These drugs also provide less reinforcement of inappropriate use. Because they are more difficult to convert into injectable forms, they have a lower potential for diversion and a lower street price than short-acting opioids. The vast majority of prescription opioid abuse or drug diversion cases investigated by the Drug Enforcement Administration, state medical boards, and other regulatory or law enforcement agencies involve short-acting opioids--sustained-release opioids are rarely a problem. A recent study by D.E. Joranson and colleagues showed that with increased use of sustained-release opioids, medical emergencies related to abuse of prescription opioids have decreased.


Drug Selection

A careful review of the patient's medical history is the first essential in choosing a medication. Patients with chronic pain can often tell what has worked in the past and what has not. In one study of cancer patients using opioid analgesics, 44% required trials of two or more opioids, and 20% required three or more, before achieving satisfactory pain relief without intolerable side effects. As in selecting any drug, both adverse and beneficial effects must be evaluated in the context of the individual patient's current physical condition.

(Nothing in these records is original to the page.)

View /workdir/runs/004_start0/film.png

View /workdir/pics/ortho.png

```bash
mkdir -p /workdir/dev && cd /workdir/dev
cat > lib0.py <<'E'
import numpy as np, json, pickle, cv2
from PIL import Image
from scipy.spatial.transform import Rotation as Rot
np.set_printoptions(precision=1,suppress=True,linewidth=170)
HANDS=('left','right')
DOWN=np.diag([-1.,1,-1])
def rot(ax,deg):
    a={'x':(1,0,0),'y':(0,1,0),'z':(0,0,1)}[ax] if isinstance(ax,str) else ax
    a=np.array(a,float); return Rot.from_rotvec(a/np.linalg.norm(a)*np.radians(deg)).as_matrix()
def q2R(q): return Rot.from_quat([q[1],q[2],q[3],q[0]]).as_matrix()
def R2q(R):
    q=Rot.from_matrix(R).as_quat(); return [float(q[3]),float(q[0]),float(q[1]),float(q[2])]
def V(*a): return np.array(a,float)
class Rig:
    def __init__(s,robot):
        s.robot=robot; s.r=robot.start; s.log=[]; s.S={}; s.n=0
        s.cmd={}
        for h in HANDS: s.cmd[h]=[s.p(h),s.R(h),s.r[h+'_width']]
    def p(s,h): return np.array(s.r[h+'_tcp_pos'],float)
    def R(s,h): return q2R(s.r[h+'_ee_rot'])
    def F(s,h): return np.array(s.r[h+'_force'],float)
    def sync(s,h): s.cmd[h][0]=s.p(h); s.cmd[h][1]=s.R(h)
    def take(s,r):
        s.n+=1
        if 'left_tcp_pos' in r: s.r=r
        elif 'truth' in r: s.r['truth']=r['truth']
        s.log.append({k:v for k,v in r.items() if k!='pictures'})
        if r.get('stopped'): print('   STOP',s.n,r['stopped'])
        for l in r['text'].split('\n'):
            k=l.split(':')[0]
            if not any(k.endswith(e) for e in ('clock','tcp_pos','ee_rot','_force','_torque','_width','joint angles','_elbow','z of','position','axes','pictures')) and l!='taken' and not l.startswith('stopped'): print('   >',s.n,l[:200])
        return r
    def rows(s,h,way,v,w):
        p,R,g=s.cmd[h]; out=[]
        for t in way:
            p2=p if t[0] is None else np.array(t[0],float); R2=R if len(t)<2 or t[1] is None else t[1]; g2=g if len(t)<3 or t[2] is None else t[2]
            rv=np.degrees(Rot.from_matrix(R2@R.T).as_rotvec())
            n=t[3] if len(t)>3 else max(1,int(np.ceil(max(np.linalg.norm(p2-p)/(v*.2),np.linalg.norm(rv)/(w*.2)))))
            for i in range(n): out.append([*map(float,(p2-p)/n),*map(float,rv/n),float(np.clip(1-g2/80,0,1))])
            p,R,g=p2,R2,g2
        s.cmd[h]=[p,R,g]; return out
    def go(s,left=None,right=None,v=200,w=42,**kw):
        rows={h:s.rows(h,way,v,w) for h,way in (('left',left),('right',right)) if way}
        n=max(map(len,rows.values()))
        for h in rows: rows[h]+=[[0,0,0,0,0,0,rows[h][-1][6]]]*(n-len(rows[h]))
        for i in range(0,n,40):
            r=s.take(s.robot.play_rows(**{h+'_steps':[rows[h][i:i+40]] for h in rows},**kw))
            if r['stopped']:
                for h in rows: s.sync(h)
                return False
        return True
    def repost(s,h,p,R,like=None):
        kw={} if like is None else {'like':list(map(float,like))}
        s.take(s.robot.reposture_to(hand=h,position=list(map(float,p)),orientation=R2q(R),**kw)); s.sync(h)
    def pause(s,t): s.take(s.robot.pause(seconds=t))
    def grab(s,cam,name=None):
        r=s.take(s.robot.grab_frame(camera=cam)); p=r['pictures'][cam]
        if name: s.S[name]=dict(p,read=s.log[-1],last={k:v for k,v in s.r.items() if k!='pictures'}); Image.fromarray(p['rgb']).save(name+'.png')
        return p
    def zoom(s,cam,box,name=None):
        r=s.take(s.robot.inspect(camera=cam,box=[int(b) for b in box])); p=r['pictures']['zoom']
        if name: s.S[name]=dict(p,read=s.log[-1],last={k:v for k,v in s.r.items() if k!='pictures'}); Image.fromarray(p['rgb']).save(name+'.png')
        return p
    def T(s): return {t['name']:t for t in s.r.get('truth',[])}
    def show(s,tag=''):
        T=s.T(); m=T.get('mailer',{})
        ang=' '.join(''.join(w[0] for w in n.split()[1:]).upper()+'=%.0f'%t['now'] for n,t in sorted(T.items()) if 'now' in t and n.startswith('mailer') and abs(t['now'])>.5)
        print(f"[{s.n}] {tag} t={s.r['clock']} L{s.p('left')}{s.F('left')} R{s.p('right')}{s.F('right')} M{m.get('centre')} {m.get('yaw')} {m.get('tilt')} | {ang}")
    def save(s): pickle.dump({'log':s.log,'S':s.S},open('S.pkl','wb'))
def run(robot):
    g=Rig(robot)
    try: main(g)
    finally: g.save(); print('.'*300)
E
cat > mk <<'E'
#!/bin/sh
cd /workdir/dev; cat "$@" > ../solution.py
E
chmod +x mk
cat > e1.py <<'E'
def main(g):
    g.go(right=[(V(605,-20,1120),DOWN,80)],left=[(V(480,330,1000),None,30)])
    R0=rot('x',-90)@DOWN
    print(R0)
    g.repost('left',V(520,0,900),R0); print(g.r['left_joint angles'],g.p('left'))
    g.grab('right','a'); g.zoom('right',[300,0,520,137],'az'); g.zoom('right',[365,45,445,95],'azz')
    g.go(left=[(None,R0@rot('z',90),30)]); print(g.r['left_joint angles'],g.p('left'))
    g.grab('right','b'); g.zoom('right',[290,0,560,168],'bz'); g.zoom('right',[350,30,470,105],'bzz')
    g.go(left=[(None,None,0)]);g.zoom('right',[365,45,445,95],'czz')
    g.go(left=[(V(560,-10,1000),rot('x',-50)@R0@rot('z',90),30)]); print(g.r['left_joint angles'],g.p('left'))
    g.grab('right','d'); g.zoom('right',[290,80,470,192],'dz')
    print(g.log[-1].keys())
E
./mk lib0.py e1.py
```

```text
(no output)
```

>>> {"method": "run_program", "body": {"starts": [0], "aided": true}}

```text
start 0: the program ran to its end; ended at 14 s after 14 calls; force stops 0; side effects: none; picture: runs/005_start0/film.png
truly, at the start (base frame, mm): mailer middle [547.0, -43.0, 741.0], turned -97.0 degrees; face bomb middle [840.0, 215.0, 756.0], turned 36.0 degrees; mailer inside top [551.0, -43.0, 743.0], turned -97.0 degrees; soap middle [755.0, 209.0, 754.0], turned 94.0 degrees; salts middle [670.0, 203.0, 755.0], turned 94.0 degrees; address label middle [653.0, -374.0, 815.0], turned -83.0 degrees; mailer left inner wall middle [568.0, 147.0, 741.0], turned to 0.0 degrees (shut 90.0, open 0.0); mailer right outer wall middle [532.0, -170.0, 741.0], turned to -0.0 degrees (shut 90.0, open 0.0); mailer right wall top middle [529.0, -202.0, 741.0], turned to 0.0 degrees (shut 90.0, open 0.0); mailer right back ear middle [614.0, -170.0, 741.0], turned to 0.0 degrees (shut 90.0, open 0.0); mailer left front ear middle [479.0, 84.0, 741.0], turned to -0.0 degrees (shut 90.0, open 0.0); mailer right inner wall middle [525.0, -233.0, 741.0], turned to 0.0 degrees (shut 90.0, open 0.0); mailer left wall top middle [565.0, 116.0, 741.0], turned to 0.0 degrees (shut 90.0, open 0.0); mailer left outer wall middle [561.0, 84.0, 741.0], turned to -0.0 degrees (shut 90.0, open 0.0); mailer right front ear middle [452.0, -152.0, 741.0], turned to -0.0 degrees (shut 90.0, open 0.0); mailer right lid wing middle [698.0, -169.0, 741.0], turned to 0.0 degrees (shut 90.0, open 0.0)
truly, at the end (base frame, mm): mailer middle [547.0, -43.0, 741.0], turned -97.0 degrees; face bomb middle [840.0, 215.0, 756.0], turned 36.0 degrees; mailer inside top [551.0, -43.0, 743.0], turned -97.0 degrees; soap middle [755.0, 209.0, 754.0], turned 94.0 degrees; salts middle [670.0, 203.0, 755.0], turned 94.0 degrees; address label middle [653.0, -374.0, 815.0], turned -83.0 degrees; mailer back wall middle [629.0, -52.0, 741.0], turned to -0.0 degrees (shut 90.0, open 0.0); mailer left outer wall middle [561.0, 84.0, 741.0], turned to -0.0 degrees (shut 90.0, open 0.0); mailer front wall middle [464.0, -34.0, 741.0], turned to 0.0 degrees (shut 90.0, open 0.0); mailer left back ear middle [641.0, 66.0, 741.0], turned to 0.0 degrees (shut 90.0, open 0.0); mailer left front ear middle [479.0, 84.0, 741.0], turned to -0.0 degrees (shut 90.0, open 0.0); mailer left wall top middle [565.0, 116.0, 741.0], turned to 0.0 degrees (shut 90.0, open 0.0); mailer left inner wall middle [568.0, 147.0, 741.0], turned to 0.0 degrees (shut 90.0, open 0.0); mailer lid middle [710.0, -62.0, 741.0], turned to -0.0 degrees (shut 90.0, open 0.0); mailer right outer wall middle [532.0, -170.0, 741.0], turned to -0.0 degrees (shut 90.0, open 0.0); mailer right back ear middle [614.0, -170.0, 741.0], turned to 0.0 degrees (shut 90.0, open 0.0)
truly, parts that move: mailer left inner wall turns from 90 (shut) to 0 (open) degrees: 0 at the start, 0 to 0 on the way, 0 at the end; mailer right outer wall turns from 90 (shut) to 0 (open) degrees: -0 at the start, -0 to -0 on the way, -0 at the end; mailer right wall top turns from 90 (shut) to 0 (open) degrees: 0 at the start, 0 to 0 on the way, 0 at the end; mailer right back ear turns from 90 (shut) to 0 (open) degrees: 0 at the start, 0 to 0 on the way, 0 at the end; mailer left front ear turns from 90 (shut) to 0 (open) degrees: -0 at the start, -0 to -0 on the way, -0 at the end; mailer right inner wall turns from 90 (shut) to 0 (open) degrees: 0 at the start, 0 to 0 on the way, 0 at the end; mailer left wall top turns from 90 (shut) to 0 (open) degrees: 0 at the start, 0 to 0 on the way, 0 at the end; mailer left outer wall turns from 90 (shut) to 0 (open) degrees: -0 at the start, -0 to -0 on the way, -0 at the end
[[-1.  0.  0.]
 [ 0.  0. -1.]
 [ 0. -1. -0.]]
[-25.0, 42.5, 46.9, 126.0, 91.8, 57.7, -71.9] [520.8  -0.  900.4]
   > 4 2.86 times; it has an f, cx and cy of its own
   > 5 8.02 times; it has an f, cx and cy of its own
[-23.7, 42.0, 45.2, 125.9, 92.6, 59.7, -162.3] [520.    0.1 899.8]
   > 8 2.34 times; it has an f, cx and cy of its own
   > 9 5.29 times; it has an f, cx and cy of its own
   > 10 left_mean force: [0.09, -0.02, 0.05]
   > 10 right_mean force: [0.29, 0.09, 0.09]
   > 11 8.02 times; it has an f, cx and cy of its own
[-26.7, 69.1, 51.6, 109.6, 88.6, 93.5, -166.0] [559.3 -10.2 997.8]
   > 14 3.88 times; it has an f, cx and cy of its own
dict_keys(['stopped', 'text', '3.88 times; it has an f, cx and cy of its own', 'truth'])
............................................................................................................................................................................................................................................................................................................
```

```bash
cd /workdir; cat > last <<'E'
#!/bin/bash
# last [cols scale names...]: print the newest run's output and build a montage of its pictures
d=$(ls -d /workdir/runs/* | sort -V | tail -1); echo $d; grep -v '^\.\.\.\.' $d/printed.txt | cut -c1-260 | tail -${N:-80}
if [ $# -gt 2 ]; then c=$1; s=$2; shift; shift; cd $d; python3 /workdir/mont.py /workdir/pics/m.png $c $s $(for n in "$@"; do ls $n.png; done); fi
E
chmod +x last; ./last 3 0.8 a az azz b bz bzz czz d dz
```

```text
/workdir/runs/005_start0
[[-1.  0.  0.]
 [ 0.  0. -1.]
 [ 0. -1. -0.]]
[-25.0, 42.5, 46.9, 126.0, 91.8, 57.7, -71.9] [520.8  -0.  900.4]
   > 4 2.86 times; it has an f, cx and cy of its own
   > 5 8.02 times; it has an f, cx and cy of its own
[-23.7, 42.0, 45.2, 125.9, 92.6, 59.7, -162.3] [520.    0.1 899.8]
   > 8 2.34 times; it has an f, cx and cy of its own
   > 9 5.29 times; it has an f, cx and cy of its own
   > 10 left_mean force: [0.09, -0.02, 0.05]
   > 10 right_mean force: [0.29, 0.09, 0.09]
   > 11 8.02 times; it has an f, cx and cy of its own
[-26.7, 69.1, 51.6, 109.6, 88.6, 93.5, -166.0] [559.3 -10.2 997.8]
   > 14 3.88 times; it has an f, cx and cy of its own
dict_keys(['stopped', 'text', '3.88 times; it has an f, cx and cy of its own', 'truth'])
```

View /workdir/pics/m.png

Morphine. Of the sustained-release opioids, morphine is considered by many to be the gold standard, probably because it was the first sustained-release drug that allowed adequate dosing. The designation is more historic than clinically significant, however. In comparison to other opioids, morphine generally causes more nausea and pruritus. It also has the disadvantage of being relatively hydrophilic, which delays its transport across the blood-brain barrier. In addition, morphine has several active metabolites whose levels can vary with renal or hepatic function. The drug apparently induces its own metabolism, which makes it difficult to maintain a steady serum level.

Fentanyl. Because of these problems, fentanyl, a derivative of meperidine, was specifically designed to substitute for morphine in operative anesthesia. It is lipophilic and therefore faster acting. Of greater import, however, is that its potency is hundreds of times greater than morphine's. Microgram amounts, administered by a transdermal patch, can provide pain relief for up to 72 hours. Because fentanyl does not traverse the gastrointestinal tract, it causes less constipation than other sustained-release opioids and does not induce liver metabolism through first-pass effects. It also does not appear to have active metabolites.

Oxycodone is sometimes thought of as a weak opioid, probably because it has been formulated in low-dose pills. Like fentanyl, however, it is more potent than morphine and is associated with fewer adverse effects. A sustained-release formulation, introduced about five years ago, has quickly become the most popular opioid for treatment of chronic noncancer pain in the United States.

Oxycodone is actually a prodrug. The active metabolite, oxymorphone, is produced in the liver by the enzymatic activity of cytochrome P450 2D6. (This is the same enzyme responsible for activating two other prodrugs, hydrocodone and codeine). Approximately 10% of the population have genetically low levels of P450 2D6 and thus require higher than usual doses of the prodrug to obtain pain relief. Less than optimal effects may also be expected in patients taking neuroleptics, quinine, or selective serotonin reuptake inhibitors such as fluoxetine that inhibit P450 2D6 activity.

There have been sporadic reports of agitation, sleeplessness, and dysphoria in patients taking high doses of oxycodone, which suggests that, in addition to µ-opioid effects, the drug also has kappa-opioid effects. It may thus have some added advantage for treatment of visceral pain, which appears to respond to kappa-receptor agonists.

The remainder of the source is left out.